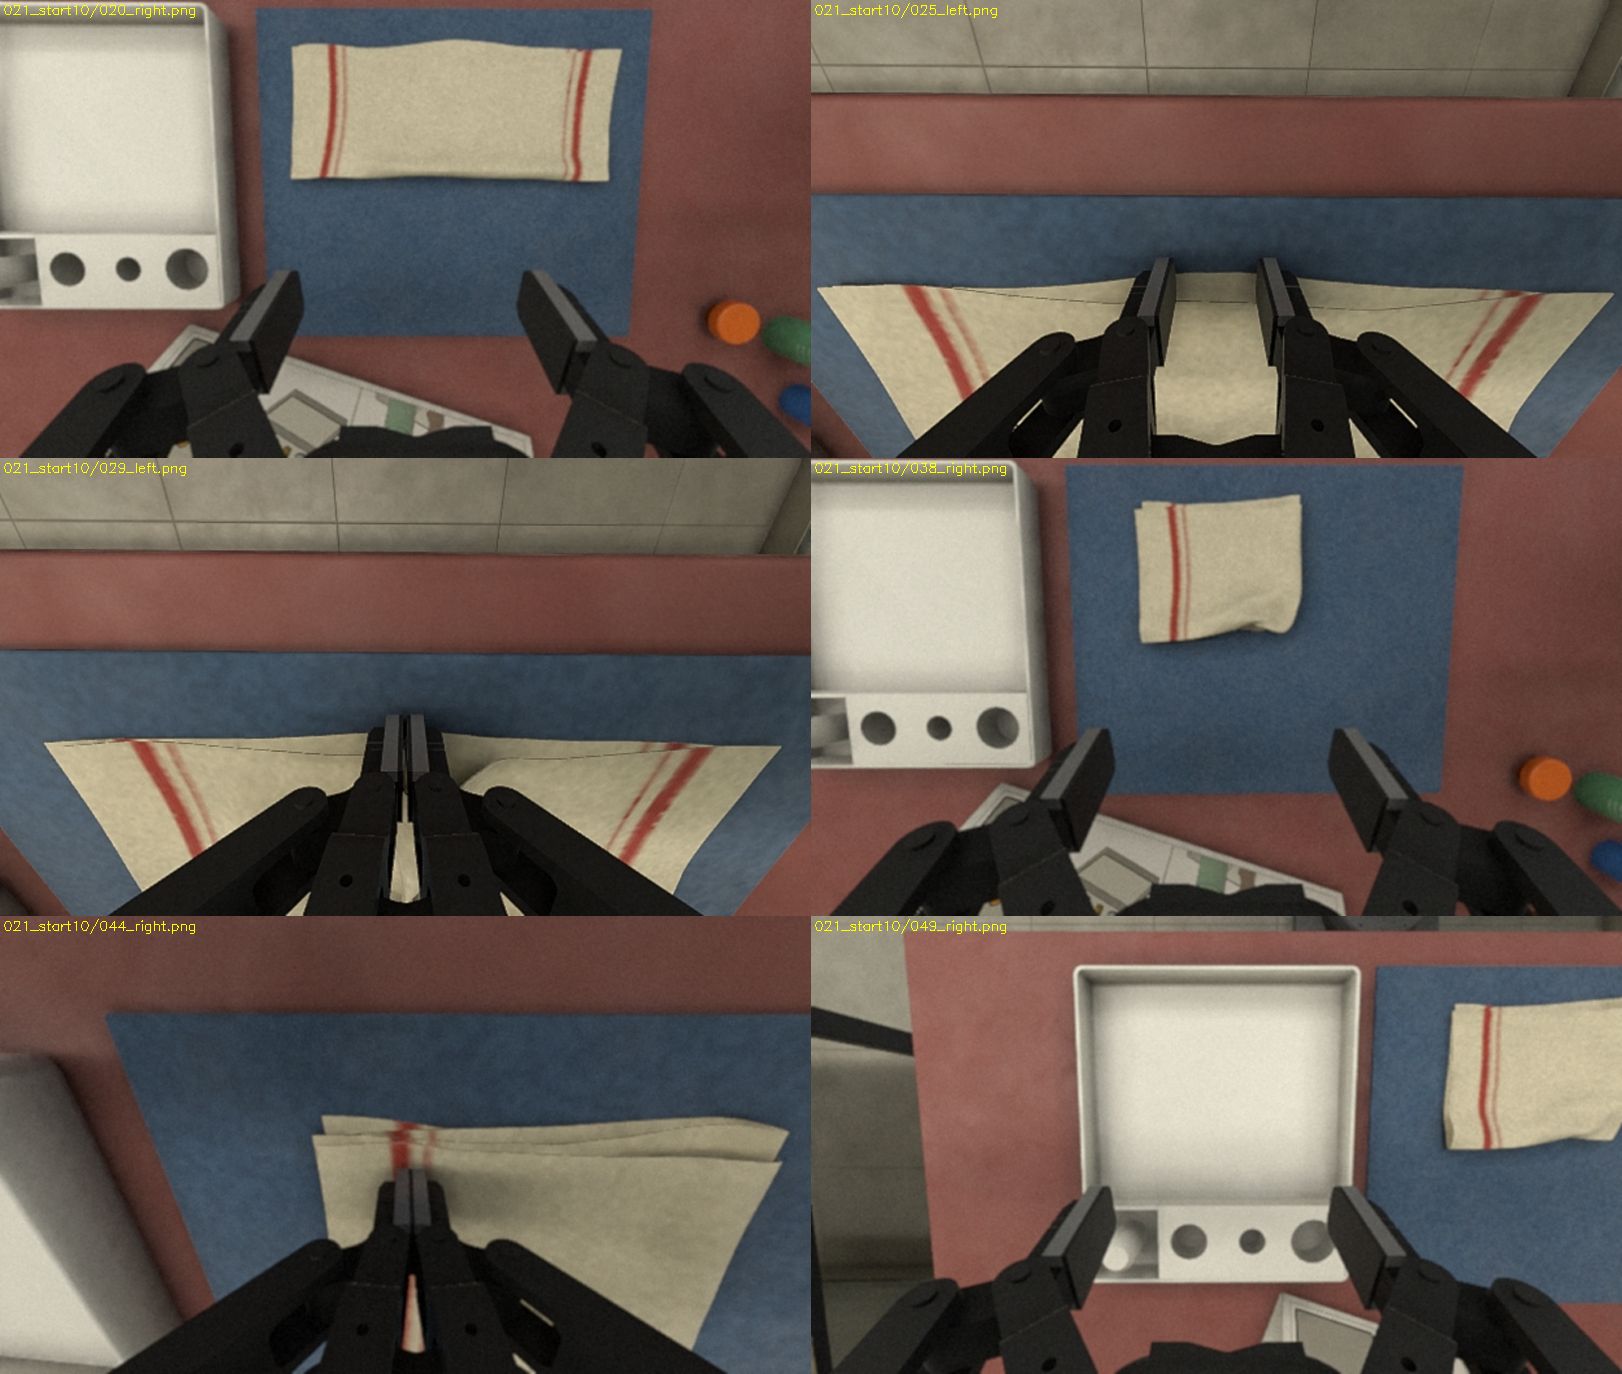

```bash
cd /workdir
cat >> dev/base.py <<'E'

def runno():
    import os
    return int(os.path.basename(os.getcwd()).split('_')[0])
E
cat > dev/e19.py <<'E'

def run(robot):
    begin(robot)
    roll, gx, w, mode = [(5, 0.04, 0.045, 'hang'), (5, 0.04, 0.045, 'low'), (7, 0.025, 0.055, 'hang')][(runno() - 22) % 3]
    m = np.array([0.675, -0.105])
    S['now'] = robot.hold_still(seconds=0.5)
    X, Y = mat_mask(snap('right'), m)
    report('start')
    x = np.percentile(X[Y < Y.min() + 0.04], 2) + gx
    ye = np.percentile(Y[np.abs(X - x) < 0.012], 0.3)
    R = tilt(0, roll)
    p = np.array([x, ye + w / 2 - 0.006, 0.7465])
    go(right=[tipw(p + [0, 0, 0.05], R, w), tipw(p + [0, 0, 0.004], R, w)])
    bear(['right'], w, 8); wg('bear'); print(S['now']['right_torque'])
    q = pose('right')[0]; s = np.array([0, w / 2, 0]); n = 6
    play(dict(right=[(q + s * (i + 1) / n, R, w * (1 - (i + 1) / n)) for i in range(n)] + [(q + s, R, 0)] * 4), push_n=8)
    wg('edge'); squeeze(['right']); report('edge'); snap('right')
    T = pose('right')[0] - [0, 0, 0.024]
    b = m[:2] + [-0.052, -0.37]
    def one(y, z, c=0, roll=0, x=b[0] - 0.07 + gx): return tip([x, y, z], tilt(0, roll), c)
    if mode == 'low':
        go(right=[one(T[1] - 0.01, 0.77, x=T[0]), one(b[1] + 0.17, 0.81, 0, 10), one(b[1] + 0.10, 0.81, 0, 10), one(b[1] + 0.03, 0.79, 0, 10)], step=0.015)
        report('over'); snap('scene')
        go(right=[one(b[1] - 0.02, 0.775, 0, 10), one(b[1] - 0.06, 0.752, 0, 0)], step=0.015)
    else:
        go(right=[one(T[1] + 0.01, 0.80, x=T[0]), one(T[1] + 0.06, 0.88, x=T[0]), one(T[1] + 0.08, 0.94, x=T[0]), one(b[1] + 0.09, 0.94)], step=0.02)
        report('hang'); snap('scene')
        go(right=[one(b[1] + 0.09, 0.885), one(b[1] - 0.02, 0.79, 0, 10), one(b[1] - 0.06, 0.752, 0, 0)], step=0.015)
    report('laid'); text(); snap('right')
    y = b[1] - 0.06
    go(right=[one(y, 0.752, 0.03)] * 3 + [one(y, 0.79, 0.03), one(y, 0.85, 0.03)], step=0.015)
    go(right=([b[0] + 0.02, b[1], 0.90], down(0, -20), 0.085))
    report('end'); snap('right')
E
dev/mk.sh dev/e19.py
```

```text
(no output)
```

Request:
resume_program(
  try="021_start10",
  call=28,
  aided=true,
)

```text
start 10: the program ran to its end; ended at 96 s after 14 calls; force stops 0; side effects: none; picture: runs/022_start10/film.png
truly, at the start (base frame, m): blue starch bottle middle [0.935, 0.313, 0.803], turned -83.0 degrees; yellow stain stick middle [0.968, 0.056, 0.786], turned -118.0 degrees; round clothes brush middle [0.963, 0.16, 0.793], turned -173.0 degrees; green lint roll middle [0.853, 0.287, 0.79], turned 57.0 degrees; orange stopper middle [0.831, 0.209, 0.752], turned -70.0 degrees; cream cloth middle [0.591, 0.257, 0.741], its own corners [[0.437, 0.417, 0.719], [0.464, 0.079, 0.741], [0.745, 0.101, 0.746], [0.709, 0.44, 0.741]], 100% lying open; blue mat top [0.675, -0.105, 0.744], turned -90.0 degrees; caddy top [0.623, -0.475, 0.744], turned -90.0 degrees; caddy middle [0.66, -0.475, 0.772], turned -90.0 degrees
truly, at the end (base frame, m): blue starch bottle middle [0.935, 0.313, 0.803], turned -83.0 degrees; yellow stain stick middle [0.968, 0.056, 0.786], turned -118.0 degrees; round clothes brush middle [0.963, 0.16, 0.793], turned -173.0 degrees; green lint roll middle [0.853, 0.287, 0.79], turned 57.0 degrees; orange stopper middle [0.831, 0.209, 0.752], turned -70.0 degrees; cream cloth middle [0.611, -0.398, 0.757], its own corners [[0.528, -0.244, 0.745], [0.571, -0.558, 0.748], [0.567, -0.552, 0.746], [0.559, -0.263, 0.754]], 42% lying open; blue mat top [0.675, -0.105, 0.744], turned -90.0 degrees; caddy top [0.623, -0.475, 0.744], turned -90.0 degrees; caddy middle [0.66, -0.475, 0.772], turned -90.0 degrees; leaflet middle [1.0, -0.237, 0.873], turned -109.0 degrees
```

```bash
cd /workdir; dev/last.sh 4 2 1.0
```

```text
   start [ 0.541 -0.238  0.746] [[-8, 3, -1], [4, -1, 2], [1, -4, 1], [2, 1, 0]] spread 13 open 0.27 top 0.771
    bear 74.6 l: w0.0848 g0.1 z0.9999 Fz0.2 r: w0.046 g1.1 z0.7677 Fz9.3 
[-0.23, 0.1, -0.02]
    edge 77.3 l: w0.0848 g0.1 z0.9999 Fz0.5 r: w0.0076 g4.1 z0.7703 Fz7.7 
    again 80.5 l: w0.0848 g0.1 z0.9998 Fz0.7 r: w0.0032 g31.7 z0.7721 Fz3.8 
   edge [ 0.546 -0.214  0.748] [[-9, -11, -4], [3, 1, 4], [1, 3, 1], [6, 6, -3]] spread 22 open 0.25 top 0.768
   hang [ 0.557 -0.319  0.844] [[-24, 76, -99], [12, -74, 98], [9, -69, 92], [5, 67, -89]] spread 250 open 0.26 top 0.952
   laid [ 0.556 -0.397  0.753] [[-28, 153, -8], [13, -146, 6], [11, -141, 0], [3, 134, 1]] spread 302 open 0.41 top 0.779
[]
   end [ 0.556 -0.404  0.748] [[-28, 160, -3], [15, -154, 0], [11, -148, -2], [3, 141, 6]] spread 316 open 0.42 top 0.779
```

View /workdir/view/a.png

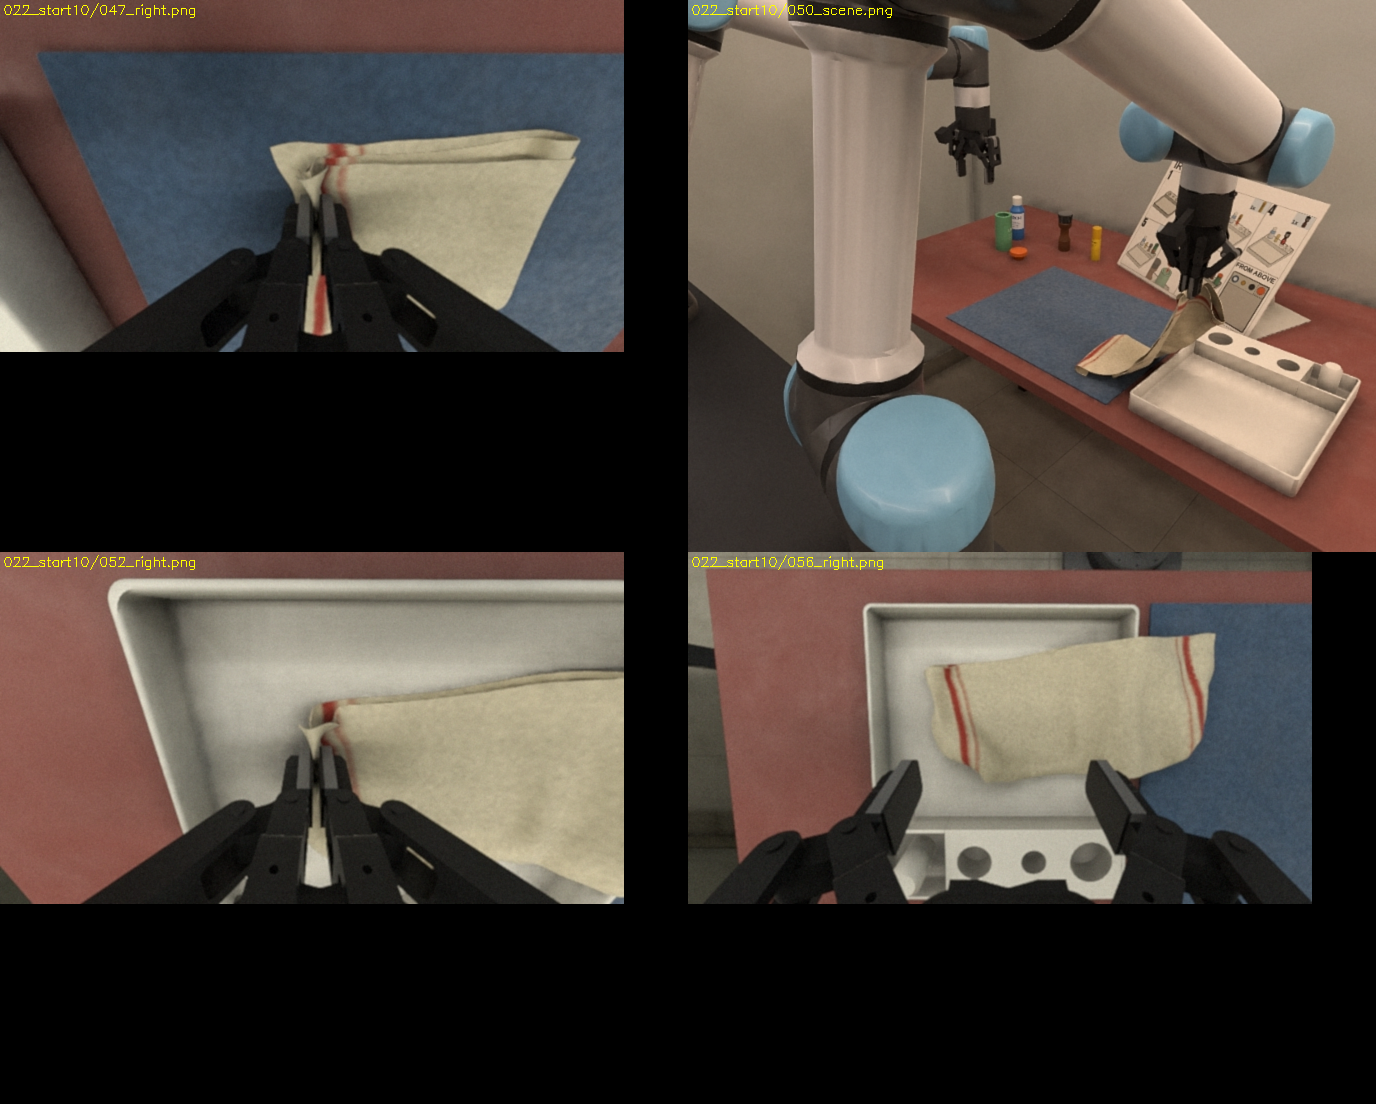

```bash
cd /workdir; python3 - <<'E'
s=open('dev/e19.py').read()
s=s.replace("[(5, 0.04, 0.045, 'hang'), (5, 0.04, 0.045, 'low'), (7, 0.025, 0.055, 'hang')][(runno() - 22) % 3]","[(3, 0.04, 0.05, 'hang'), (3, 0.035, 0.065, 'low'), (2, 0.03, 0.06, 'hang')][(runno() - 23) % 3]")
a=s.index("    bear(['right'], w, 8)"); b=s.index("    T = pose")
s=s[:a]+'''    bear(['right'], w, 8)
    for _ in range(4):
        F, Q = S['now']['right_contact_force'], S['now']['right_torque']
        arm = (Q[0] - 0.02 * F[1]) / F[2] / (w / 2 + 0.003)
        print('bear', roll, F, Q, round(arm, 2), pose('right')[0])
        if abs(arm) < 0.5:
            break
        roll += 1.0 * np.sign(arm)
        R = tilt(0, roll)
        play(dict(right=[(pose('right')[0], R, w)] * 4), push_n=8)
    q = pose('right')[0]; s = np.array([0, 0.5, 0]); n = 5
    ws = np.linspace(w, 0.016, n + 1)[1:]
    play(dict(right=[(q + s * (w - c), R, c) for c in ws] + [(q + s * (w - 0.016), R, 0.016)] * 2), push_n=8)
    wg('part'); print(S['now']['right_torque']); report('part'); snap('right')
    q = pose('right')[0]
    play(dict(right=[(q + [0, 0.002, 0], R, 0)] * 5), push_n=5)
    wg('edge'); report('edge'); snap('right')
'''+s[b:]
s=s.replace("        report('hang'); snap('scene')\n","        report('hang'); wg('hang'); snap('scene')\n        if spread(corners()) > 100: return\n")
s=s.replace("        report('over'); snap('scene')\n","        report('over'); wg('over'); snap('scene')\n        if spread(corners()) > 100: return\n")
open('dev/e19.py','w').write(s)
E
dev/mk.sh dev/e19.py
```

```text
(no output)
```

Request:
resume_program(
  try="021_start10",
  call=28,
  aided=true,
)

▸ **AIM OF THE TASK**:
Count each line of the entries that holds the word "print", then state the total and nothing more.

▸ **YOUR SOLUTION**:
3